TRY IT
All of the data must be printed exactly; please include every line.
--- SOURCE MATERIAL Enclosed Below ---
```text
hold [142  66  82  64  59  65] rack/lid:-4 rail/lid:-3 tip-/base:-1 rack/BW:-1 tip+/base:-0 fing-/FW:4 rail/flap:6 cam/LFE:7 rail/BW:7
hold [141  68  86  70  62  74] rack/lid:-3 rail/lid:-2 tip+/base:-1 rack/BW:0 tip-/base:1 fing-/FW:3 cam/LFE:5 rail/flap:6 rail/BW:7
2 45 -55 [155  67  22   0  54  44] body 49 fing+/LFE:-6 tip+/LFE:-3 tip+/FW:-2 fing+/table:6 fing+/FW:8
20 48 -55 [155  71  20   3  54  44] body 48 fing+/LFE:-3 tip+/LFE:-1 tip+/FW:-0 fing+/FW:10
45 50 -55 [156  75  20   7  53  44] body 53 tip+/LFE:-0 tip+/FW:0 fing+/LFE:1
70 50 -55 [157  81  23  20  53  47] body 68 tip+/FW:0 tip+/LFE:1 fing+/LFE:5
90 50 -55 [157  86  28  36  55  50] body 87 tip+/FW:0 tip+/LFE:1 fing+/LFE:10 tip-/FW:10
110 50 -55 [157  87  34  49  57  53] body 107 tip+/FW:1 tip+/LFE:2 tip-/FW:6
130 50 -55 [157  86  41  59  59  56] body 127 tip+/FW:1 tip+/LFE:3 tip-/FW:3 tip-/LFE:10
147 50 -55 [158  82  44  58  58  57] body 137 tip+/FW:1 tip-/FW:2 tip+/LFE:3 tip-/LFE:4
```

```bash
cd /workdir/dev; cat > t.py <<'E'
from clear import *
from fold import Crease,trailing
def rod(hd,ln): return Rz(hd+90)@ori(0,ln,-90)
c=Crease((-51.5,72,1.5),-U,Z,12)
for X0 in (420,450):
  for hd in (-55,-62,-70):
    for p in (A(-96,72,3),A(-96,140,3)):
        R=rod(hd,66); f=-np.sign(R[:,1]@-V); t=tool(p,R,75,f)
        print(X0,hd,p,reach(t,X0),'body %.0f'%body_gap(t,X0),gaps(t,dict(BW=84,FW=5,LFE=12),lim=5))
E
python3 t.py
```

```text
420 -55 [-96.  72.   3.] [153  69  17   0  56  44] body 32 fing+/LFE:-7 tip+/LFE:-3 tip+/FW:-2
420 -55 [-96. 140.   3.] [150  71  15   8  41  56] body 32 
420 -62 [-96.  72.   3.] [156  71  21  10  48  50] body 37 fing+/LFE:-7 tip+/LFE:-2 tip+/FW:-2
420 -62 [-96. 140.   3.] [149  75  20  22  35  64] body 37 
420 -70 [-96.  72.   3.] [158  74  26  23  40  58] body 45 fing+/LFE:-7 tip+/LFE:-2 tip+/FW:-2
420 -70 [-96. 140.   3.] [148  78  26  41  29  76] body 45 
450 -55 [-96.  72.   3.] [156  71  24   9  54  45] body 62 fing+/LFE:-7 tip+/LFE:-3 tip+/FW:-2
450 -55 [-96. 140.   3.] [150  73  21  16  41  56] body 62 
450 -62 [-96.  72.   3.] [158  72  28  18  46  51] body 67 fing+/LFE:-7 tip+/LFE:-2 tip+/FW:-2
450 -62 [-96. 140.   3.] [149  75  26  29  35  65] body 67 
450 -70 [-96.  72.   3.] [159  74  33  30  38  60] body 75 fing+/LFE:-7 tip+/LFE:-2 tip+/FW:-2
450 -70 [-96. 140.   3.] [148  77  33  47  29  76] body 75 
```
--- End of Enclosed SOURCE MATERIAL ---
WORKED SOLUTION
```text
hold [142  66  82  64  59  65] rack/lid:-4 rail/lid:-3 tip-/base:-1 rack/BW:-1 tip+/base:-0 fing-/FW:4 rail/flap:6 cam/LFE:7 rail/BW:7
hold [141  68  86  70  62  74] rack/lid:-3 rail/lid:-2 tip+/base:-1 rack/BW:0 tip-/base:1 fing-/FW:3 cam/LFE:5 rail/flap:6 rail/BW:7
2 45 -55 [155  67  22   0  54  44] body 49 fing+/LFE:-6 tip+/LFE:-3 tip+/FW:-2 fing+/table:6 fing+/FW:8
20 48 -55 [155  71  20   3  54  44] body 48 fing+/LFE:-3 tip+/LFE:-1 tip+/FW:-0 fing+/FW:10
45 50 -55 [156  75  20   7  53  44] body 53 tip+/LFE:-0 tip+/FW:0 fing+/LFE:1
70 50 -55 [157  81  23  20  53  47] body 68 tip+/FW:0 tip+/LFE:1 fing+/LFE:5
90 50 -55 [157  86  28  36  55  50] body 87 tip+/FW:0 tip+/LFE:1 fing+/LFE:10 tip-/FW:10
110 50 -55 [157  87  34  49  57  53] body 107 tip+/FW:1 tip+/LFE:2 tip-/FW:6
130 50 -55 [157  86  41  59  59  56] body 127 tip+/FW:1 tip+/LFE:3 tip-/FW:3 tip-/LFE:10
147 50 -55 [158  82  44  58  58  57] body 137 tip+/FW:1 tip-/FW:2 tip+/LFE:3 tip-/LFE:4
```

```bash
cd /workdir/dev; cat > t.py <<'E'
from clear import *
from fold import Crease,trailing
def rod(hd,ln): return Rz(hd+90)@ori(0,ln,-90)
c=Crease((-51.5,72,1.5),-U,Z,12)
for X0 in (420,450):
  for hd in (-55,-62,-70):
    for p in (A(-96,72,3),A(-96,140,3)):
        R=rod(hd,66); f=-np.sign(R[:,1]@-V); t=tool(p,R,75,f)
        print(X0,hd,p,reach(t,X0),'body %.0f'%body_gap(t,X0),gaps(t,dict(BW=84,FW=5,LFE=12),lim=5))
E
python3 t.py
```

```text
420 -55 [-96.  72.   3.] [153  69  17   0  56  44] body 32 fing+/LFE:-7 tip+/LFE:-3 tip+/FW:-2
420 -55 [-96. 140.   3.] [150  71  15   8  41  56] body 32 
420 -62 [-96.  72.   3.] [156  71  21  10  48  50] body 37 fing+/LFE:-7 tip+/LFE:-2 tip+/FW:-2
420 -62 [-96. 140.   3.] [149  75  20  22  35  64] body 37 
420 -70 [-96.  72.   3.] [158  74  26  23  40  58] body 45 fing+/LFE:-7 tip+/LFE:-2 tip+/FW:-2
420 -70 [-96. 140.   3.] [148  78  26  41  29  76] body 45 
450 -55 [-96.  72.   3.] [156  71  24   9  54  45] body 62 fing+/LFE:-7 tip+/LFE:-3 tip+/FW:-2
450 -55 [-96. 140.   3.] [150  73  21  16  41  56] body 62 
450 -62 [-96.  72.   3.] [158  72  28  18  46  51] body 67 fing+/LFE:-7 tip+/LFE:-2 tip+/FW:-2
450 -62 [-96. 140.   3.] [149  75  26  29  35  65] body 67 
450 -70 [-96.  72.   3.] [159  74  33  30  38  60] body 75 fing+/LFE:-7 tip+/LFE:-2 tip+/FW:-2
450 -70 [-96. 140.   3.] [148  77  33  47  29  76] body 75 
```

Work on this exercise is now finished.